Watching “Freedom Riders” — filmmaker Stanley Nelson’s laudably reverent but slightly stiff recounting of the historic bus rides that shamed a nation into dismantling its segregation laws — one is struck by how close yet distant all of it now seems. When it comes to an anniversary retrospective, 50 is the golden number: long enough ago to feel like history, but close enough to still include the thoughts and hindsight of those who lived it. Close enough to still make you wince with a mix of anger, pain and remorse.
“Freedom Riders” (which premieres on PBS stations Monday night) begins as a thorough portrait of the first group of men and women — mostly young, both black and white — who signed up in May 1961 to board two Greyhound and Trailways buses on routes from Washington to New Orleans that would take them through the deepest South. The point was to flout the pernicious Jim Crow laws that kept American travelers segregated by race in bus-station lounges, restrooms and lunch counters. The riders’ intent was to journey and dine together, symbolically, as friends.
They were recruited by the Congress of Racial Equality, and looking back, they recall their sense of purposeful if naive idealism during their orientation phase, in which they blithely ignored training scenarios for defusing violent outbursts. They mostly believed they were participating in a well-intentioned protest and, although no one would have termed it so back then, a media stunt.
That all changed a week later as an angry mob in Alabama ran one of the buses off the road and torched it, watching as the panicked passengers barely escaped. And so, throughout that violent spring and summer, hundreds of activists boarded bus lines headed for the South to keep the cause aloft. They were taunted, beaten and jailed, but they pressed on — many of them prepared to die for it.
“Freedom Riders,” which is based on historian Raymond Arsenault’s book of the same name, rejoices in what was surely one of America’s boldest expressions of peaceful (if one-sidedly so) resistance. The film explores the embarrassingly reluctant initial response of the Kennedy administration to the crisis; some of the better stuff here comes not from the riders but from John Seigenthaler, who was a young, Southern-born Justice Department aide sent, alone, to Alabama “deal with” the crisis and found himself caught in a maelstrom of hate. The events he witnessed — including the day he was beaten unconscious while trying to protect a female Freedom Rider — profoundly changed Seigenthaler, who had been raised in a well-off Nashville household staffed by black servants whom he’d regarded as all but invisible.
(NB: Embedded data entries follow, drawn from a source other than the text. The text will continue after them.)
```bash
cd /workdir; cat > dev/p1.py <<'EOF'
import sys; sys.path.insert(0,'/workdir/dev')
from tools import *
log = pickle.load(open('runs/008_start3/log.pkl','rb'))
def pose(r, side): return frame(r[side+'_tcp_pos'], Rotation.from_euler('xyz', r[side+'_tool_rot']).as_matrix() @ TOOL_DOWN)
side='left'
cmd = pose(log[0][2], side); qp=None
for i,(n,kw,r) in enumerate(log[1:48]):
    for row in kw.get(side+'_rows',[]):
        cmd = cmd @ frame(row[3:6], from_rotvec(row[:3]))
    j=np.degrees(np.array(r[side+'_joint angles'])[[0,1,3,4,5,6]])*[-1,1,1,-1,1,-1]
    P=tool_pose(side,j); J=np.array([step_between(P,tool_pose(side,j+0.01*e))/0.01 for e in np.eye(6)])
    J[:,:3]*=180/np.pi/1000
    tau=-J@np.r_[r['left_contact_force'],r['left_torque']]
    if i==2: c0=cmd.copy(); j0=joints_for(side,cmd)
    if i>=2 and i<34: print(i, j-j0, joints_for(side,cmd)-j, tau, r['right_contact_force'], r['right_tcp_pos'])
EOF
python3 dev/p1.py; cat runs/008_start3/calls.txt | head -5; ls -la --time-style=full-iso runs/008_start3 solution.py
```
Nelson, whose previous films have explored the 1955 murder of Emmett Till and the 1973 standoff at Wounded Knee, lets the story of the Freedom Riders unfold at a deliberate pace and makes use of some previously unseen footage from the bus fire and interviews with a former Klan informant — both of which had been deeply shelved within FBI archives.
“Freedom Riders” is a moving and inspiring piece, and that’s exactly what it feels like — a piece of a larger anniversary tribute that has, among other things, led to a reunion of surviving Freedom Riders on a recent episode of “The Oprah Winfrey Show” and a modern-day bus ride to commemorate the original trip. This makes “Freedom Riders” seem like the kind of film one encounters in an air-conditioned museum auditorium.
Although it isn’t quite fair to wish that the documentary you’re watching (and reviewing) would surprisingly veer into uncharted territory and become another kind of film, I found myself hoping for something that never shows up in all two hours of “Freedom Riders”: interviews with the people who attacked the riders.
They are all over the news footage and archival photographs, angrily snarling their sentiments to reporters. Can they really be that hard to locate now? How do they feel when they see themselves in these pictures? (How do their children and grandchildren feel?) Is it the job of “Freedom Riders” to seek them out?
To some extent, yes — and that would be a different project. Nelson does interview former Alabama governor John Patterson, who was a fearful and ugly presence when he defended segregation on TV in 1961. Today, as an old man, he is honest about what happened, even circumspect, but not necessarily illuminating. (Not in the way viewers will hope for.)
Among the accomplishments of the Freedom Riders was their ability to transform an oppressed minority into a proud assembly of individuals entitled to equal rights. The reverse effect, it seems, was to turn crowds of hateful white people into a generic, anonymous mass.
Time, a sense of shame and a lingering racism have conspired to keep these folks safely out of reach from probing public-television filmmakers. Still, a fuller story about this historic chapter would bring more of the Freedom Riders’ antagonizers to the forefront — with persistent, journalistic curiosity — to hear what they have to say now.
(two hours) airs Monday at 9 p.m. on WETA and MPT.